Move to revive parties where `the dancer is the star'

Redwood Trust offers ravers a place to gather

February 10, 2003|By Josh Mitchell | Josh Mitchell,SUN STAFF

Jen Nori is a college student with a pink knit stocking on her head. Mike Smith is a 23-year- old music fanatic who twirls glow sticks for hours on the dance floor. Mary Morris is a 51-year-old mother of two looking to relive her hippie days.

On this Saturday night, they are all part of downtown Baltimore's rave scene -- a nightclub culture that once thrived in the city before it became mired in controversy stemming from drug stings. But after five years in social limbo, Baltimore's ravers and their electronic music are making a comeback: The crowd has a regular weekly party at the Redwood Trust nightclub.

"I'm home," said Nori, 21, a Perry Hall native who was flaunting her favorite "raver hat" as she danced to the music of an artist named DJ Dara. "It all used to be in D.C. every weekend."

It may just be a party on a Saturday night, but Nori and the 1,000 or so ravers who come out to dance at the Trust are being watched by more than just the bouncers. With the rave culture being drawn into question for the past decade, other eyes are watching the scene -- including those of Congress, police and local lawmakers.

Occasional single event raves -- known as "one-offs" -- have been held around Baltimore in recent years. But the event at the Redwood Trust is the first recurring party of its kind since the late 1990s, when controversy helped bring about the end of Baltimore's rave scene.

Ravers say their reputation has been maligned and that it's just about having fun. But the dance genre's past has been marred by image problems, not the least of which are questions surrounding drug use that have hounded the rave culture since it sprang up in Baltimore and other cities more than a decade ago.

Scott Henry, the primary promoter of the party at the Trust, has been the subject of some of those questions. Henry was the promoter of two long-running raves in Baltimore and Washington, that were canceled after drug investigations.

"The electronic music scene has been singled out by government officials," said Henry, 39. "You're always going to run into some type of issues when you're doing events that also cater to people under 21. We've always tried to do everything possible to ensure that drug use is not happening in the club. ... We're keeping a watchful eye on things."

A 10-person security team hired by the club is assigned to monitor the Saturday party. The team typically expels about 15 to 20 people a night under suspicion of drug peddling, said Jason Convertino, general manager of the Trust. Baltimore police say they have made no arrests at the club.

"The biggest thing is having people [monitoring] in the right places," said Amanda Huie, promotions director for Henry's company, Buzzlife Productions.

Several clubgoers at the Trust are aware of their group's negative image. Eugene Brantley, 21, who has been going to raves for three years, said drugs were part of the scene at previous raves that he attended but are less present at the Trust, partly because of the "feel" created by the club's decor.
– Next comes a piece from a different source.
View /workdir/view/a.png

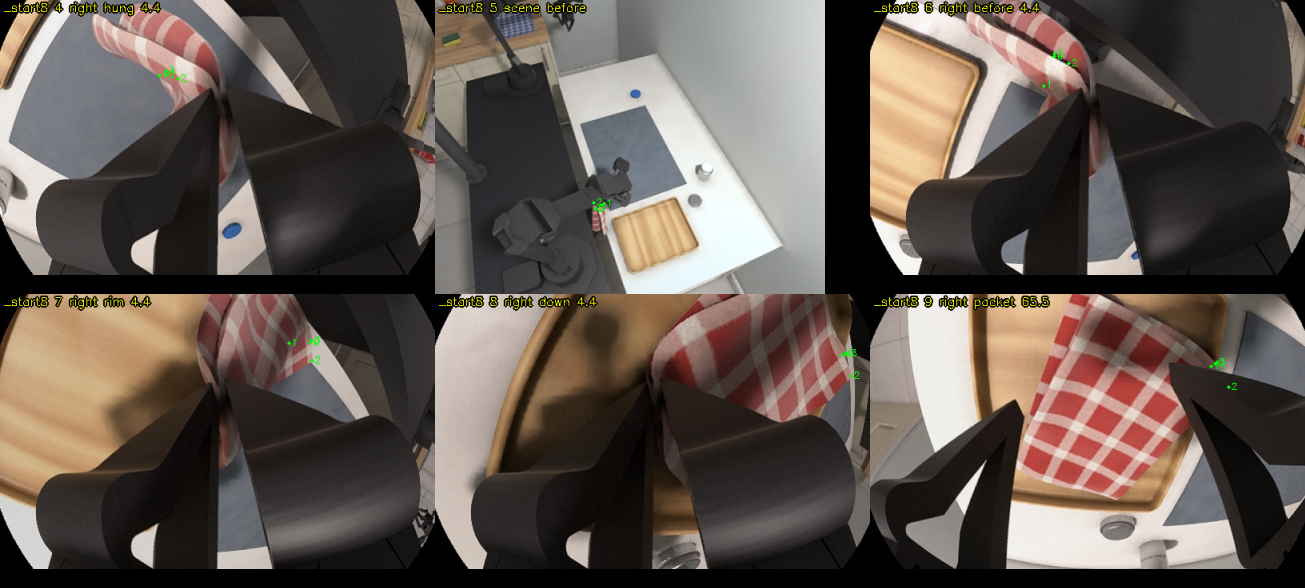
Traditional raves were held in abandoned warehouses and remote fields, with little publicity and invitations sent out by word-of-mouth. In contrast, the three-story building at Redwood and Calvert streets is a professional establishment, with light beams shooting into the sky, sculptures decorating the walls and scrolls outlining the ceiling.

"People bring up the drug issue, but drugs are dying," said Brantley, who attends the University of Delaware. "I've been going out for three years, and I've never taken a pill."

The main thing ravers are looking for in a club night is the defining feature of the rave culture -- electronic, machine-made music, such as progressive house, drum and bass and techno.

"The vibe is the same" of traditional raves, said Huie.

Morris, a writer for Baltimore magazine Music Monthly who is from Laurel, said she first felt that "vibe" in 1995. Having lived through the 1960s and 1970s, Morris said she was used to parties where couples danced to a band. But when she walked into her first rave, she was "enchanted" by the sight of young people dancing independently to the music of a DJ spinning records behind a booth.

"At concerts, the star is the band," said Morris, who writes an electronic music column. "At raves, the music comes from a DJ, and the star is the dancer."

Throughout most of the 1990s, Baltimore's ravers had attended a party called Fever, which ran every other week at the club Paradox in the 1300 block of Russell St. That party, also promoted by Henry, was the subject of a highly publicized drug investigation by a local television station in 1995. The party was temporarily canceled, lost steam and closed for good in 1999.

Henry's other major party, called Buzz and in Southeast Washington, had a similar fate. After running every Friday for nearly seven years, Buzz was canceled in September after the arrests of eight partygoers who were charged with distributing the drug Ecstasy.